Category Archives: Baptism


I’d be lying if I said spirituality is easy for me, but I’d also be lying if I said it didn’t matter or was difficult. My spirituality is by far the most important and integral part of my life, but it’s also one of the most complicated facets.

On my way back to coffee shop I visited yesterday, on my way back to actually complete my lesson plans for next week, I went past Taylor University, a small very conservative Christian college in Upland, Indiana. I am not a fan of their theology or their ridiculous set of strict rules, but I do feel like many of my favorite people in this world have gone there and gotten out relatively unscathed. Some of them seem to have even learned a thing or along the way. Taylor is also a somewhat rivalry of my theological alma mater, Anderson University, an equally conservative and rule-ridiculous college about 45 minutes away.

Anyway, I bring up Taylor University because my spirituality these days is heavily influenced by Jesus and Buddha, but not by any official church or religion. I pray, I meditate, I try to be kind and compassionate. Some days are more successful than others, but I haven’t been to an actual church service, except for watching my grandchildren be baptized, for about two years, I’d say. This is not because I don’t find it valuable—the Episcopal Church has my organized religion heart—but I just find that I can practice my spiritual pretty much anywhere. If I am not careful, I am moved to spiritual tears by pretty much anything.

Back to this morning—all these asides make my head spin, but that’s just how my brain works—when I drove past Taylor Lake on my way to some of the most beautiful scenery in East Central Indiana, a road that, when I was in high school, people called Devil’s Backbone, ironic because of TU being right there, I had a feeling in my gut that was so familiar.

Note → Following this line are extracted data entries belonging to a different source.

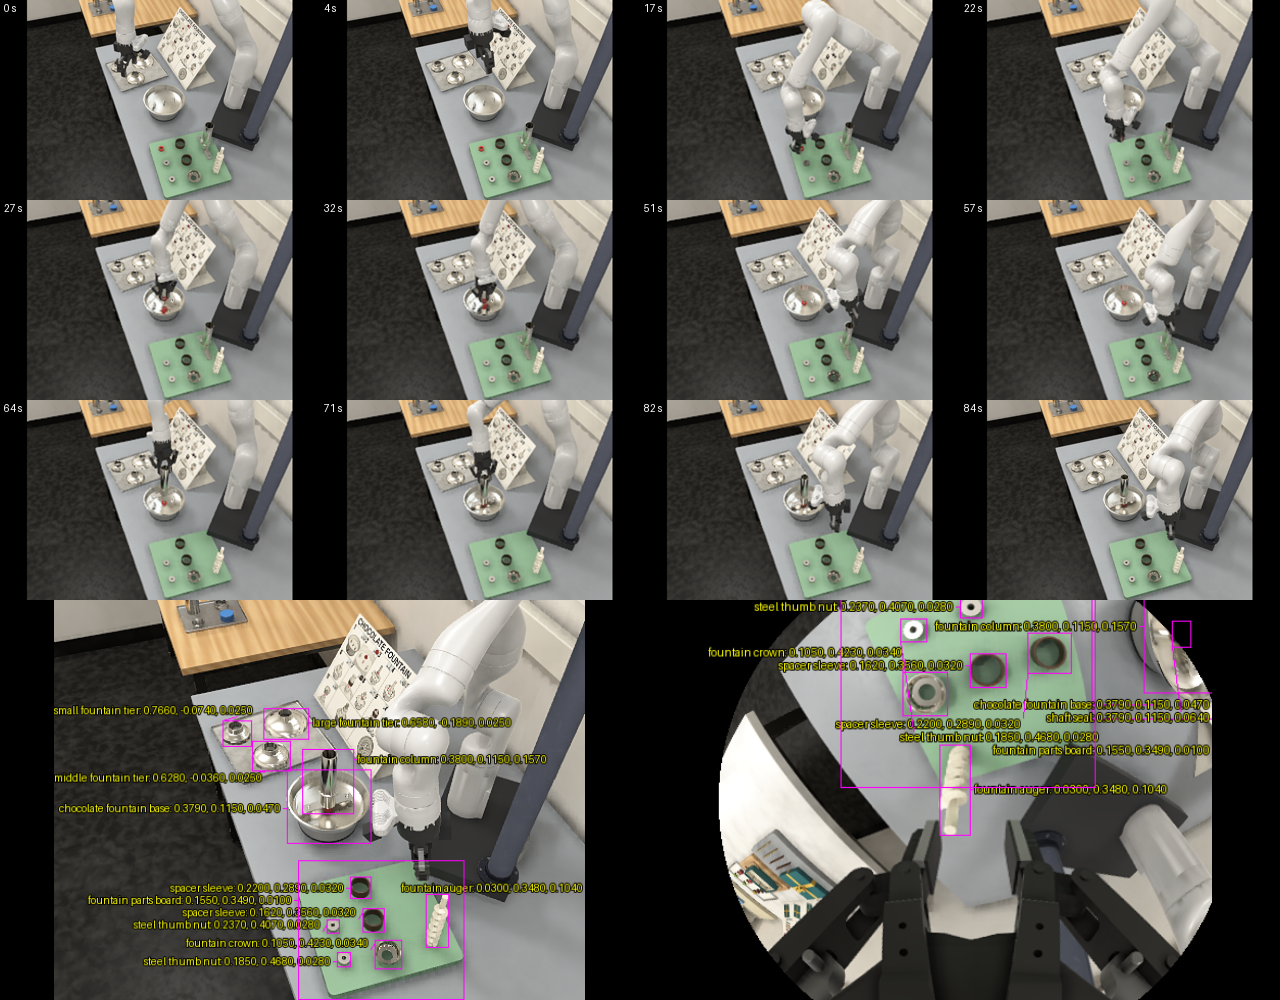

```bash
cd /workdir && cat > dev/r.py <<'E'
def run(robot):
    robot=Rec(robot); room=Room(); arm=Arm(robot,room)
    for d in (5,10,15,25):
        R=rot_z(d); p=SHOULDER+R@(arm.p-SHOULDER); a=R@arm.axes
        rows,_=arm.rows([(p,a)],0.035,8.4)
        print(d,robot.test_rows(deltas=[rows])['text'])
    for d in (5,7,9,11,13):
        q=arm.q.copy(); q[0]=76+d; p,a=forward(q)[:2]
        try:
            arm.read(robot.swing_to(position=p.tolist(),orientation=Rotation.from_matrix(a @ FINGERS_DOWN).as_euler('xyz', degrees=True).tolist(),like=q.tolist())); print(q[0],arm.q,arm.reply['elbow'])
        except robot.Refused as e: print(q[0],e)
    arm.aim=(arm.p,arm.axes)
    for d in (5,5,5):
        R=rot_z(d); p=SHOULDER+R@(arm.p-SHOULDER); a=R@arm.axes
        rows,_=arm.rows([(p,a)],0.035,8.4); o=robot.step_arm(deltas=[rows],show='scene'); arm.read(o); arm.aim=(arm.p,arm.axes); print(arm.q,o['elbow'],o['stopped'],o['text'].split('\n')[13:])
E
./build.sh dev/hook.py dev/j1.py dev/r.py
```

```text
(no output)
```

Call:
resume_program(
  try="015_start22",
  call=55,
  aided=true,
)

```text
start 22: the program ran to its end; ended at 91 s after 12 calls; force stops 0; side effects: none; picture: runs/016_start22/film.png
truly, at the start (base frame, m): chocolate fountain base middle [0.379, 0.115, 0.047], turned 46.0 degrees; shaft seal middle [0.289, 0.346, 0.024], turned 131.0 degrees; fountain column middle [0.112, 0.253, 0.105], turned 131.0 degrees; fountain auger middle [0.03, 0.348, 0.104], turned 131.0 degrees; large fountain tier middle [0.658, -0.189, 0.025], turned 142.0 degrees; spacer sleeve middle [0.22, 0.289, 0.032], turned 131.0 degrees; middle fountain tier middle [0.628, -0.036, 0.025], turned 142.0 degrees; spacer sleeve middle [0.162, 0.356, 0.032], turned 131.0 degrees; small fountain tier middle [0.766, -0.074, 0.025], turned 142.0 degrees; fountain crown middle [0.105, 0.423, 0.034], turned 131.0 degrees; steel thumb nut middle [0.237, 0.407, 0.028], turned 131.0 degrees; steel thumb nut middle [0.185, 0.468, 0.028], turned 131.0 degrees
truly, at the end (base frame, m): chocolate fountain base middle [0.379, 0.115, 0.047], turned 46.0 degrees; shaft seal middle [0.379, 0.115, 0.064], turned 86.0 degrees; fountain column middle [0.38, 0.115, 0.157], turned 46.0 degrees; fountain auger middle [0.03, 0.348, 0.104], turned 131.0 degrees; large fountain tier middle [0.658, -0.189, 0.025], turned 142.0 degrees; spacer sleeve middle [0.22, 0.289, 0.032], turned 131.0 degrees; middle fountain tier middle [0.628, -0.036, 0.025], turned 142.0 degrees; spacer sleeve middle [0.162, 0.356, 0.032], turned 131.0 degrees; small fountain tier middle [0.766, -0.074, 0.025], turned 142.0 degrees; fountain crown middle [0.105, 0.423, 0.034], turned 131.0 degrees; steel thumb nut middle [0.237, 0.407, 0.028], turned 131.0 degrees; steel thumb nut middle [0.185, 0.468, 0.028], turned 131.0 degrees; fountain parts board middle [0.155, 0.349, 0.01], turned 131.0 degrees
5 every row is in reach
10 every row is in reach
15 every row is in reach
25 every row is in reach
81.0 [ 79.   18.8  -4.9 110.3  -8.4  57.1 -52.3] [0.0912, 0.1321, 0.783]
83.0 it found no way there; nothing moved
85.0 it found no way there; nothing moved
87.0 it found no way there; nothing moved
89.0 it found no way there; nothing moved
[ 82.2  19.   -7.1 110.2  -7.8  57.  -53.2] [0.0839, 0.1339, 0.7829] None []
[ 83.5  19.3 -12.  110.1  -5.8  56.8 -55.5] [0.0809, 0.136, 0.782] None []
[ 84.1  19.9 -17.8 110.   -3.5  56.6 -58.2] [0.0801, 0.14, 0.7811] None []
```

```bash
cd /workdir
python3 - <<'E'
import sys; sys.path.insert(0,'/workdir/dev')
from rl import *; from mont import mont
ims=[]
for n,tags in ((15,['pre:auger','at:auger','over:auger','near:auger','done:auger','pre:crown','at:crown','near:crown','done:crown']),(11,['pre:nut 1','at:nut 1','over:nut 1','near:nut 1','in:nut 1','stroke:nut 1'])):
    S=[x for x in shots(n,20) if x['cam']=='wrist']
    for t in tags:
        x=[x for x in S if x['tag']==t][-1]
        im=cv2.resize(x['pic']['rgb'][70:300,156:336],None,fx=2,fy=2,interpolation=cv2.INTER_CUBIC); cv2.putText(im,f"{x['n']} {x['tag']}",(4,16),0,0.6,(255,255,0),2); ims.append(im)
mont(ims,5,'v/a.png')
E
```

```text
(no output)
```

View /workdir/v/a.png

If you know my story, you know I was baptized at a very young age, maybe 6, after accepting Jesus into my heart in an old, brown recliner chair where I prayed the Sinner’s Prayer with my mom one night before bed time. If you know my story even better, you know that I by no means believe that is how a conversion experience works, or that we maybe don’t even need conversion, because we are all good and pure and beautiful on the inside anyway, but that is how it happened for me at 4, 5, or 6.

As I drove past TU this morning with a beautiful pink sunrise and the fall leaves reflecting on the smooth water of the lake, I was transported back to 40 years ago when I wore a little white sundress and waded into a cold, slightly mucky, and very weedy, Taylor Lake to make a public profession of the faith that was shaping me. I waded in to the water, said I confessed my sins, promised to live a good life, and then I was under the water, looking up through a blur into the sunlight above the water.

As I drove past that lake this morning, my heart moved, my spirit stirred, I began to cry, and I wondered when everything in this world got so unbeautiful and so difficult and so mean. I wished I could go back and see the world through the water into the sun, weeds wrapped around my little ankles, safe in a feeling that everything would be alright.

Sunday, Sunday: Some Thoughts About Lent

WARNING: This post is very disjointed. Sorry about the hop, skip, jumpiness of it. In the words of Nehemiah: “I am doing a great work and I cannot come down.” Apparently, I can’t write today either. Ha!

I sat in church today thinking about the purpose of Lent. I noticed a couple of things that I’d like to find out more about. We didn’t do the confessional part of the liturgy, I suspect because Lent is supposed to be focused on being confessional. Our retired Rector, Fr. Charlie, unintentionally spilled the water that is hidden under the lectern for the speaker or preacher of the day, I suspect to remind us all in a hilariously accidental way of our baptisms and of our own humanity. I learned a new term: Ember Day. With a quick Internet search, I found that ember days are for prayer and fasting, and they are days that mark the quarters of the Christian calendar. I still would like to learn more about this new liturgical observation.

For me Lent has always been a time in the liturgical calendar to pray, fast, and re-find myself in the face of Christ. This year for me Lent is the most wilderness it has been for a long time. Mind you, I have been so far from Christ for a few years that I haven’t really paid any attention to Lent other than it being a season in the calendar. For a couple of years, we haven’t really regularly attended church, so Lent was just the thing that lead up to Easter. There’s this idea that the way we understand ideas or concepts is by gaining a better understanding of the opposite, and I am pretty sure I fully understand the beauty that is Christ because of my propensity to wallow in the opposite. I know the wilderness. I know the desert. At points in my life, I’ve known the barren lands so well that I never thought I’d find my way back, or want to.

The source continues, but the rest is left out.